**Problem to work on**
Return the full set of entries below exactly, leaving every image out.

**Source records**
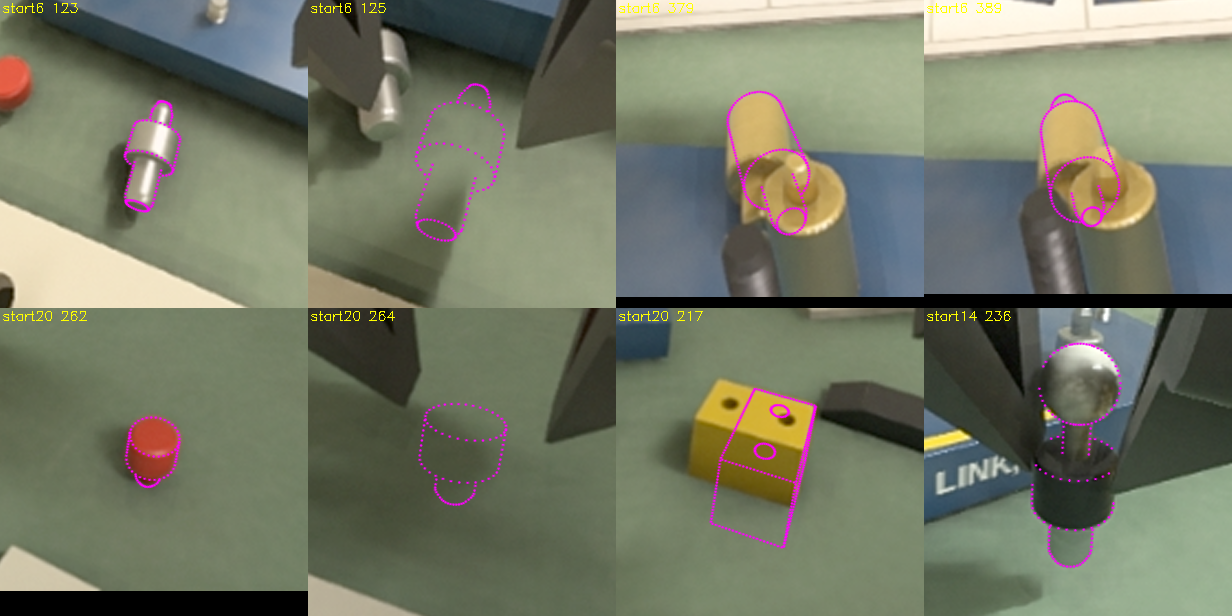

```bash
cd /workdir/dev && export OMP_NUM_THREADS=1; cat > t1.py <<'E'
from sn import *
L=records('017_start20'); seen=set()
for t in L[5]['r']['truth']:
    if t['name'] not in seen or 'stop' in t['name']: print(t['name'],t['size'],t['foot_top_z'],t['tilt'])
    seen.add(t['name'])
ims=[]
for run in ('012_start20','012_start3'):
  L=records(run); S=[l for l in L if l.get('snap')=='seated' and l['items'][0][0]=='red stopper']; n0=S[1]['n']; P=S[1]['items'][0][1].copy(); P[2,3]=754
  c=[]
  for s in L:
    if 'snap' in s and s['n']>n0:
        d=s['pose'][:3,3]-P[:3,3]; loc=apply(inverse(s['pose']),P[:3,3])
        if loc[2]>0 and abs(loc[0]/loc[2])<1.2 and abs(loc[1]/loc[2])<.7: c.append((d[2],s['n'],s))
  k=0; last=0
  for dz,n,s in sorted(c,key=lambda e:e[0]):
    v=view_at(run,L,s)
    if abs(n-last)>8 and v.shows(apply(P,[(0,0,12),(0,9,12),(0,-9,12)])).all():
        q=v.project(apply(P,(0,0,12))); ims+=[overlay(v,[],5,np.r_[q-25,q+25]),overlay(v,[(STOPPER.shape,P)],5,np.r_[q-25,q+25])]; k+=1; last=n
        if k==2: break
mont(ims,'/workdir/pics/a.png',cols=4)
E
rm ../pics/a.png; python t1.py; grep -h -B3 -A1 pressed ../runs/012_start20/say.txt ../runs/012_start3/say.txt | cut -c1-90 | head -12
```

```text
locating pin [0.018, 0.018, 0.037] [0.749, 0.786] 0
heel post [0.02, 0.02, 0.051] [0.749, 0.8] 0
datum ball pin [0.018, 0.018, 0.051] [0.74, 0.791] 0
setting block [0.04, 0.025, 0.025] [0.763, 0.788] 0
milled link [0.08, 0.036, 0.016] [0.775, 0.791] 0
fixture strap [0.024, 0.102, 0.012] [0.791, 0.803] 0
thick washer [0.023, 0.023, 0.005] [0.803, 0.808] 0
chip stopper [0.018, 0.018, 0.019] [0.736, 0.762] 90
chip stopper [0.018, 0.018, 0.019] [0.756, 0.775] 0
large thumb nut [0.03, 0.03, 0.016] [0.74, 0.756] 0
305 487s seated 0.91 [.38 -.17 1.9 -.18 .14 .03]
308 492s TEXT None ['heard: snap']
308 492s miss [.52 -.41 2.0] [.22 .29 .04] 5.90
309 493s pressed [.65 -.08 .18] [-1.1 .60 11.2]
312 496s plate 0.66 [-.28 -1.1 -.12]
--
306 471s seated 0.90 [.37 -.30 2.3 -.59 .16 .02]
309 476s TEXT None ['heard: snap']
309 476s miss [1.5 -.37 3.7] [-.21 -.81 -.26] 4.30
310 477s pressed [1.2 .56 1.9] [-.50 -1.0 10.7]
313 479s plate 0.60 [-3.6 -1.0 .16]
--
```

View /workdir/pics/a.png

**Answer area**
```bash
cd /workdir/dev && export OMP_NUM_THREADS=1; cat > t1.py <<'E'
from sn import *
L=records('017_start20'); seen=set()
for t in L[5]['r']['truth']:
    if t['name'] not in seen or 'stop' in t['name']: print(t['name'],t['size'],t['foot_top_z'],t['tilt'])
    seen.add(t['name'])
ims=[]
for run in ('012_start20','012_start3'):
  L=records(run); S=[l for l in L if l.get('snap')=='seated' and l['items'][0][0]=='red stopper']; n0=S[1]['n']; P=S[1]['items'][0][1].copy(); P[2,3]=754
  c=[]
  for s in L:
    if 'snap' in s and s['n']>n0:
        d=s['pose'][:3,3]-P[:3,3]; loc=apply(inverse(s['pose']),P[:3,3])
        if loc[2]>0 and abs(loc[0]/loc[2])<1.2 and abs(loc[1]/loc[2])<.7: c.append((d[2],s['n'],s))
  k=0; last=0
  for dz,n,s in sorted(c,key=lambda e:e[0]):
    v=view_at(run,L,s)
    if abs(n-last)>8 and v.shows(apply(P,[(0,0,12),(0,9,12),(0,-9,12)])).all():
        q=v.project(apply(P,(0,0,12))); ims+=[overlay(v,[],5,np.r_[q-25,q+25]),overlay(v,[(STOPPER.shape,P)],5,np.r_[q-25,q+25])]; k+=1; last=n
        if k==2: break
mont(ims,'/workdir/pics/a.png',cols=4)
E
rm ../pics/a.png; python t1.py; grep -h -B3 -A1 pressed ../runs/012_start20/say.txt ../runs/012_start3/say.txt | cut -c1-90 | head -12
```

```text
locating pin [0.018, 0.018, 0.037] [0.749, 0.786] 0
heel post [0.02, 0.02, 0.051] [0.749, 0.8] 0
datum ball pin [0.018, 0.018, 0.051] [0.74, 0.791] 0
setting block [0.04, 0.025, 0.025] [0.763, 0.788] 0
milled link [0.08, 0.036, 0.016] [0.775, 0.791] 0
fixture strap [0.024, 0.102, 0.012] [0.791, 0.803] 0
thick washer [0.023, 0.023, 0.005] [0.803, 0.808] 0
chip stopper [0.018, 0.018, 0.019] [0.736, 0.762] 90
chip stopper [0.018, 0.018, 0.019] [0.756, 0.775] 0
large thumb nut [0.03, 0.03, 0.016] [0.74, 0.756] 0
305 487s seated 0.91 [.38 -.17 1.9 -.18 .14 .03]
308 492s TEXT None ['heard: snap']
308 492s miss [.52 -.41 2.0] [.22 .29 .04] 5.90
309 493s pressed [.65 -.08 .18] [-1.1 .60 11.2]
312 496s plate 0.66 [-.28 -1.1 -.12]
--
306 471s seated 0.90 [.37 -.30 2.3 -.59 .16 .02]
309 476s TEXT None ['heard: snap']
309 476s miss [1.5 -.37 3.7] [-.21 -.81 -.26] 4.30
310 477s pressed [1.2 .56 1.9] [-.50 -1.0 10.7]
313 479s plate 0.60 [-3.6 -1.0 .16]
--
```

View /workdir/pics/a.png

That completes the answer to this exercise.